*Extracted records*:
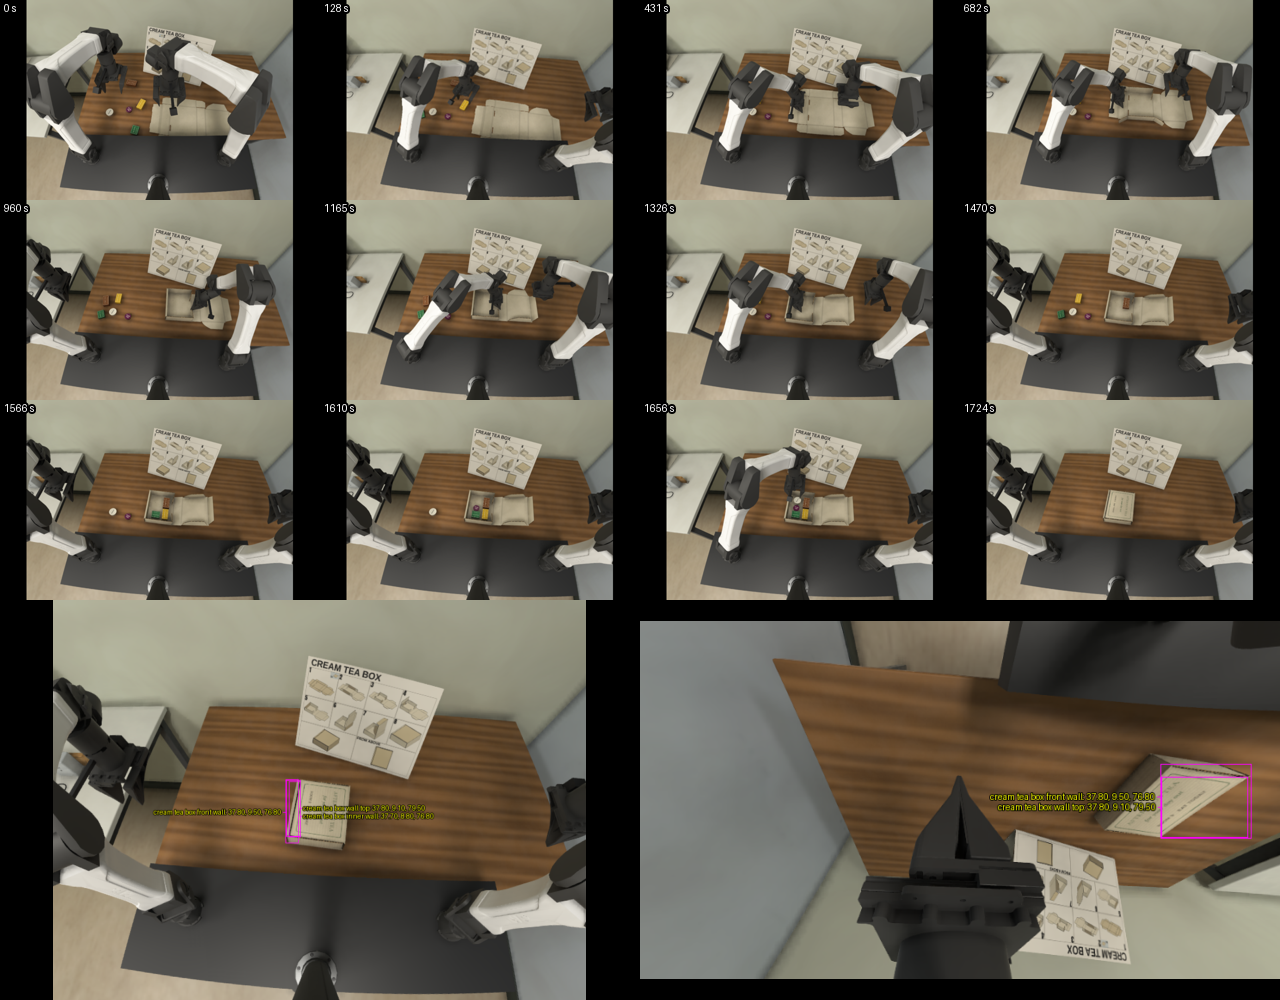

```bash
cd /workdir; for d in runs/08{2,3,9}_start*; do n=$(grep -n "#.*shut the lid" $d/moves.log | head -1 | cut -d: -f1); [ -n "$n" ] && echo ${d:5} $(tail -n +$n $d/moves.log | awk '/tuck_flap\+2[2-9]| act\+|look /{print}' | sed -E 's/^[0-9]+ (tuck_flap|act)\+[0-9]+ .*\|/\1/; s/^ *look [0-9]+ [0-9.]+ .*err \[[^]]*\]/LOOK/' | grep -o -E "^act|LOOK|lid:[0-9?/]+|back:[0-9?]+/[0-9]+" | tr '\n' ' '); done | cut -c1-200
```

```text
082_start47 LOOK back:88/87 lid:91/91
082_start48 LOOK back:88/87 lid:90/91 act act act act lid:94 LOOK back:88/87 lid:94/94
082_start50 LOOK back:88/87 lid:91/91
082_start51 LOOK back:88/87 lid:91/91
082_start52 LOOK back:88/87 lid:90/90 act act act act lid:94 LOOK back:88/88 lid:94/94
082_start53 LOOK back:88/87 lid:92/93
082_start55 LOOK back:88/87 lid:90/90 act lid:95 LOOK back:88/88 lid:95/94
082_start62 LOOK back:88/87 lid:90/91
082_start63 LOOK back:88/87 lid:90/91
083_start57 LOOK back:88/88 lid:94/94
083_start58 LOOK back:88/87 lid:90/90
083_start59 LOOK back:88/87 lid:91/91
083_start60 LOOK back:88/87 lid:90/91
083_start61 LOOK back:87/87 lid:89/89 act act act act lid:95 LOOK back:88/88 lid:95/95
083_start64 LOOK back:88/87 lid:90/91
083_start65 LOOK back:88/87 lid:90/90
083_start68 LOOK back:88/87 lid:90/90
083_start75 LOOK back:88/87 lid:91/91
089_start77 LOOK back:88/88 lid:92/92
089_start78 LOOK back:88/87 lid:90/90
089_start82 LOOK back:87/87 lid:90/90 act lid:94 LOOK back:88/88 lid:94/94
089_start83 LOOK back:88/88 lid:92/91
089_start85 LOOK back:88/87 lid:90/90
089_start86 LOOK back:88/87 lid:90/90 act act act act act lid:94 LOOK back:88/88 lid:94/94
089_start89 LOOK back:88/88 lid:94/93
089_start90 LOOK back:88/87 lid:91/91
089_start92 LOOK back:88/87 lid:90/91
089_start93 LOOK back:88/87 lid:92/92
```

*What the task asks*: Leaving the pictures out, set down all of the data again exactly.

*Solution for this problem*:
```bash
cd /workdir; for d in runs/08{2,3,9}_start*; do n=$(grep -n "#.*shut the lid" $d/moves.log | head -1 | cut -d: -f1); [ -n "$n" ] && echo ${d:5} $(tail -n +$n $d/moves.log | awk '/tuck_flap\+2[2-9]| act\+|look /{print}' | sed -E 's/^[0-9]+ (tuck_flap|act)\+[0-9]+ .*\|/\1/; s/^ *look [0-9]+ [0-9.]+ .*err \[[^]]*\]/LOOK/' | grep -o -E "^act|LOOK|lid:[0-9?/]+|back:[0-9?]+/[0-9]+" | tr '\n' ' '); done | cut -c1-200
```

```text
082_start47 LOOK back:88/87 lid:91/91
082_start48 LOOK back:88/87 lid:90/91 act act act act lid:94 LOOK back:88/87 lid:94/94
082_start50 LOOK back:88/87 lid:91/91
082_start51 LOOK back:88/87 lid:91/91
082_start52 LOOK back:88/87 lid:90/90 act act act act lid:94 LOOK back:88/88 lid:94/94
082_start53 LOOK back:88/87 lid:92/93
082_start55 LOOK back:88/87 lid:90/90 act lid:95 LOOK back:88/88 lid:95/94
082_start62 LOOK back:88/87 lid:90/91
082_start63 LOOK back:88/87 lid:90/91
083_start57 LOOK back:88/88 lid:94/94
083_start58 LOOK back:88/87 lid:90/90
083_start59 LOOK back:88/87 lid:91/91
083_start60 LOOK back:88/87 lid:90/91
083_start61 LOOK back:87/87 lid:89/89 act act act act lid:95 LOOK back:88/88 lid:95/95
083_start64 LOOK back:88/87 lid:90/91
083_start65 LOOK back:88/87 lid:90/90
083_start68 LOOK back:88/87 lid:90/90
083_start75 LOOK back:88/87 lid:91/91
089_start77 LOOK back:88/88 lid:92/92
089_start78 LOOK back:88/87 lid:90/90
089_start82 LOOK back:87/87 lid:90/90 act lid:94 LOOK back:88/88 lid:94/94
089_start83 LOOK back:88/88 lid:92/91
089_start85 LOOK back:88/87 lid:90/90
089_start86 LOOK back:88/87 lid:90/90 act act act act act lid:94 LOOK back:88/88 lid:94/94
089_start89 LOOK back:88/88 lid:94/93
089_start90 LOOK back:88/87 lid:91/91
089_start92 LOOK back:88/87 lid:90/91
089_start93 LOOK back:88/87 lid:92/92
```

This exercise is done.